Пожалуй, ничего более существенного об этом вечере я не мог бы рассказать. Просто мне запомнились радушные хозяева и их дочки; очень понравилось все, что они детали: как говорили, как пели, как открыто, широко угощали.

Но прошел не один Новый год. Разгорелась война. Фронт давно перекатил через Украину. К нам, в партизанское соединение пробиралось много окруженцев, нашедших временный приют в селах. Связные помогали им найти путь к партизанам, и бойцы снова становились в строй.

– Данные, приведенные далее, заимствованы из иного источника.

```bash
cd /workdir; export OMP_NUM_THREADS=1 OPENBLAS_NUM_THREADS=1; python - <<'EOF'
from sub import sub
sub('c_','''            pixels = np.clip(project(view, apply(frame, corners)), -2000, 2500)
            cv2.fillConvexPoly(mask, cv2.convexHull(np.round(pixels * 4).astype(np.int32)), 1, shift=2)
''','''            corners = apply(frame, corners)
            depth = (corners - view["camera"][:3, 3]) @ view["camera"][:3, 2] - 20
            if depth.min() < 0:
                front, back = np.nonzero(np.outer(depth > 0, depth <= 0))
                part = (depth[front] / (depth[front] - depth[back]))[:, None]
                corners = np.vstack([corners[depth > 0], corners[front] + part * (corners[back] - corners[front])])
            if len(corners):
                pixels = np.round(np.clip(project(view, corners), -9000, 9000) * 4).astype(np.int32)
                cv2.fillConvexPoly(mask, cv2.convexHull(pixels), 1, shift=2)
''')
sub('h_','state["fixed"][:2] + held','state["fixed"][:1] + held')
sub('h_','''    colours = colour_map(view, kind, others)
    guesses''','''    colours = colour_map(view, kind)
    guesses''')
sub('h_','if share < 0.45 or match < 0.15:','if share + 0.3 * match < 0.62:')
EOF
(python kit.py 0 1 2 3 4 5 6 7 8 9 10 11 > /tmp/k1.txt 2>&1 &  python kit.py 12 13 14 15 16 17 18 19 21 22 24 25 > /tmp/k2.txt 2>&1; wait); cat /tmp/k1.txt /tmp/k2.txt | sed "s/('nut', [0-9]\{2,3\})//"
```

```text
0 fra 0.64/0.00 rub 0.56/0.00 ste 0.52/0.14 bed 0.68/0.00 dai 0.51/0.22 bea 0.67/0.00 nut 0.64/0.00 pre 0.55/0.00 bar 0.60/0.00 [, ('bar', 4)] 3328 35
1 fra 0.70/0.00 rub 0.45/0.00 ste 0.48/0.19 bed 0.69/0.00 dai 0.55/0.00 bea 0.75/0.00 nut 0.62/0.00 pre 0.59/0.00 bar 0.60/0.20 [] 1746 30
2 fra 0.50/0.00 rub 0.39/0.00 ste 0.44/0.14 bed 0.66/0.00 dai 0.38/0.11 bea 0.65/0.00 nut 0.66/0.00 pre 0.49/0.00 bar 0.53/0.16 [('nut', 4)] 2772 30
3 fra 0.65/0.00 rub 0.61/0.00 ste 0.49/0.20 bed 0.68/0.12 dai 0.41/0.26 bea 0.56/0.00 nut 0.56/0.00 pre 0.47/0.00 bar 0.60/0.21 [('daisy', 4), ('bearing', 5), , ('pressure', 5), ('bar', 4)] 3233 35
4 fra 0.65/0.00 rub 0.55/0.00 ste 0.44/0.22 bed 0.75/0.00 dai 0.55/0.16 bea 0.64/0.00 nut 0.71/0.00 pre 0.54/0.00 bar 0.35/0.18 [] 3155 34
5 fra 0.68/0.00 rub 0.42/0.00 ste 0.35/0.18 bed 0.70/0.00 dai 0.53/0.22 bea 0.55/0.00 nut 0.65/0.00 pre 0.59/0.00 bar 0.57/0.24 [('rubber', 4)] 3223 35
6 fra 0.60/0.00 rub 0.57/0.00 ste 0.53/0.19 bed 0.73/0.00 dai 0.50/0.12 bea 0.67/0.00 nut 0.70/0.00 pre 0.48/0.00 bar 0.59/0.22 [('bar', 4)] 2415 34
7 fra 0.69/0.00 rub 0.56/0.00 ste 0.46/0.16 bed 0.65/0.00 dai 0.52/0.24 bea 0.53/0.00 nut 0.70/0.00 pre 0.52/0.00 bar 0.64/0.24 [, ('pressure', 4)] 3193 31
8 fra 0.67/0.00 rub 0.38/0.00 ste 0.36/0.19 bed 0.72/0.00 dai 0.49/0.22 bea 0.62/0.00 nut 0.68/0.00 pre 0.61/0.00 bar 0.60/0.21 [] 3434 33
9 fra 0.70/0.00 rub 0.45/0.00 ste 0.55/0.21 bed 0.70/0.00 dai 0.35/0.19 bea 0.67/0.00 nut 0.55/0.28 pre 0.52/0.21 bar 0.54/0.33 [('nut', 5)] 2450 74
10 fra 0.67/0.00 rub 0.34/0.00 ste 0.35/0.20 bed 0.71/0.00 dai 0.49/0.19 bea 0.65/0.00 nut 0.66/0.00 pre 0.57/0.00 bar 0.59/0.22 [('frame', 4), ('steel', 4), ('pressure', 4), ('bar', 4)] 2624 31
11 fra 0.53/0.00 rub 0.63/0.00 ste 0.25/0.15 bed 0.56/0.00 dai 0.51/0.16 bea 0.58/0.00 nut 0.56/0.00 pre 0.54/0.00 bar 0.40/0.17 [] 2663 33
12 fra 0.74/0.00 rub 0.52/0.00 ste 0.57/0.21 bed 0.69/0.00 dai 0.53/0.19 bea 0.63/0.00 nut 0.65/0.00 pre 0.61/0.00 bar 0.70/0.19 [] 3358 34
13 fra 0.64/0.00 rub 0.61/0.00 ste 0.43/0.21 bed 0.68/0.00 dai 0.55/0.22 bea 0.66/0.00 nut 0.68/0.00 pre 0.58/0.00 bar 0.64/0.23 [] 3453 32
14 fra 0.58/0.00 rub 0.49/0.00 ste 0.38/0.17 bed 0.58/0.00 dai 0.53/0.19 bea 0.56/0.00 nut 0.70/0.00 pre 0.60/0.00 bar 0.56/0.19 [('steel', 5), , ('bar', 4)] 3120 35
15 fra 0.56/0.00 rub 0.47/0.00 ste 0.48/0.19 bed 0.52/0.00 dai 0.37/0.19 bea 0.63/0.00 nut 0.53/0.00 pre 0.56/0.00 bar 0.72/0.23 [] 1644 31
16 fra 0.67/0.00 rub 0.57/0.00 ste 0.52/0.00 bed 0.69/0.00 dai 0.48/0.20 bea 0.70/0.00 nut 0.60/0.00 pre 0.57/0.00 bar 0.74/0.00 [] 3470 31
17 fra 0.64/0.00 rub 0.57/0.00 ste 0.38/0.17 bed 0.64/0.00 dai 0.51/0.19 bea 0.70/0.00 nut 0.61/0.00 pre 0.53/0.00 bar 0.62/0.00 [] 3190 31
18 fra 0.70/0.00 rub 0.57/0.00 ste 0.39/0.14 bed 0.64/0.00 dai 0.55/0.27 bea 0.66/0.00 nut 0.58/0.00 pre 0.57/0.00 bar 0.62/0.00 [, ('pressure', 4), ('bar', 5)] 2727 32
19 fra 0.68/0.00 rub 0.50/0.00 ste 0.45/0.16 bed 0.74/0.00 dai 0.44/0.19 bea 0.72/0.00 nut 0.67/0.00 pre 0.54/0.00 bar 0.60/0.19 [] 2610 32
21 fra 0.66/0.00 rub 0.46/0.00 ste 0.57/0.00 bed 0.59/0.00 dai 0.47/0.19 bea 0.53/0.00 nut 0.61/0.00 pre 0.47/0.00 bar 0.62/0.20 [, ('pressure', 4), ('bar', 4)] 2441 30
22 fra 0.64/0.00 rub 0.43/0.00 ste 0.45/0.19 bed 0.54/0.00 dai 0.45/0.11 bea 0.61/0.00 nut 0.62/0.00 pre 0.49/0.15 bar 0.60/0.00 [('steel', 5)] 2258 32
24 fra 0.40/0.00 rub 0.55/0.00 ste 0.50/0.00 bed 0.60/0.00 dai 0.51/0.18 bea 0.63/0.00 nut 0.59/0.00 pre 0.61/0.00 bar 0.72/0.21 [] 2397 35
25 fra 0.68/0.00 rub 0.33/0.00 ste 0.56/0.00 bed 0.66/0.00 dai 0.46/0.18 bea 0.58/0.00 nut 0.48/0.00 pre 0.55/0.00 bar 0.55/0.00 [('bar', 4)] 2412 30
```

Среди таких кадровых военных у нас особенно выделялся взвод пулеметчиков, возглавляемый старшим лейтенантом Ильей Авксентьевым.

Это была отлично обученная и организованная группа людей, известных к тому же большой храбростью. Авксентьева с его ребятами всегда бросали на самые ответственные участки боя.

Взвод Ильи Авксентьева у нас в соединении знали все. Но, понятно, не каждому были известны подробности того, как эти люди попали к нам. Не знал этого и я, тем более что сам пришел к Федорову после них.

И вот как-то раз меня послали с одним из бойцов Авксентьева в село Блешня. Товарища звали Борис Кочинский; он с этим селом держал постоянную связь. Я шел с ним впервые.

Мы знали, что в Блешне погибла группа коммунистов — подпольщиков вместе со своим руководителем — председателем колхоза Шакаловым. Их выдал староста Устименко. После провала группы связь с нами осуществлялась через беспартийного колхозника.